Another South Loop apartment development is finally moving off the drawing board.
A joint venture of Chicago-based firms DAC Developments and Melrose Ascension Capital landed $69 million in construction financing from BridgeCity Capital to move forward on its long-planned residential tower at 626 South Wabash Avenue, the Commercial Observer reported.
The 19-story, 223,000-square-foot project will include 164 luxury apartments and ground-floor retail. The financing amounts to $418,000 per unit. Construction kicked off in April, two and a half years after the DAC and Melrose venture received its building permits.
The project was greenlit in late 2022 as a joint venture between DAC and Melrose, designed by Antunovich Associates to deliver a mix of studio, two-bedroom, and four-bedroom units.
Marketed largely toward students and young professionals, the apartments will feature rents ranging from $1,700 to $5,000 per month.
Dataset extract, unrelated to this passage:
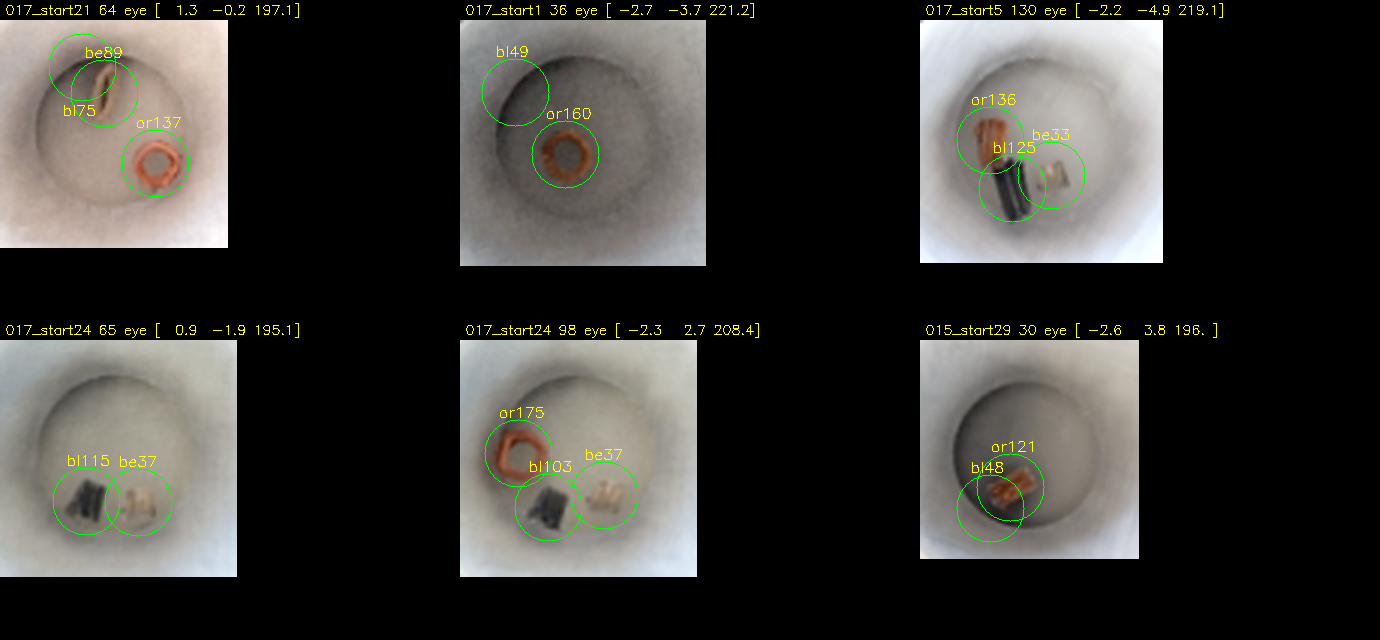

Planned amenities include a rooftop pool, fitness center, coworking space, basketball court and a lounge, alongside a 73-space parking garage and 100 bicycle spots.
The lender was attracted to the deal based on strong demand for rentals in the South Loop and the track record of DAC president Daniel Rezko, who recently delivered a multifamily project at 808 North Cleveland Avenue in downtown Chicago, along with Melrose’s recent completion of a 17-story multifamily building at 633 South LaSalle Street, said EJ Ehrlich, senior analyst at BridgeCity.
Like Melrose’s LaSalle Street project developed in partnership with Singapore-based Q Investment Partners, the Wabash Street project with DAC will feature some individual bedrooms available for rent within a unit, rather than only offering full unit leases. The units will be a mix between traditional rentals and student housing, and include a total of 368 beds, Melrose said.
The Wabash site, a vacant lot tucked less than half a mile from downtown, sits near the CTA L tracks above South Holden Court and has long been seen as a key infill opportunity in the booming South Loop district.
With BridgeCity’s funding locked in, DAC and Melrose are set to push the project toward completion, joining a growing wave of high-rise residential development reshaping the South Loop skyline.
Rents in the South Loop submarket grew by 2.3 percent year-over-year in December, according to Cushman & Wakefield. Its inventory was at 9,960 units, with 93.8 percent occupancy, just above that of River North and the West Loop but below Streeterville and the New East Side.
Editor’s note: This story was updated to add details about the Wabash Street project.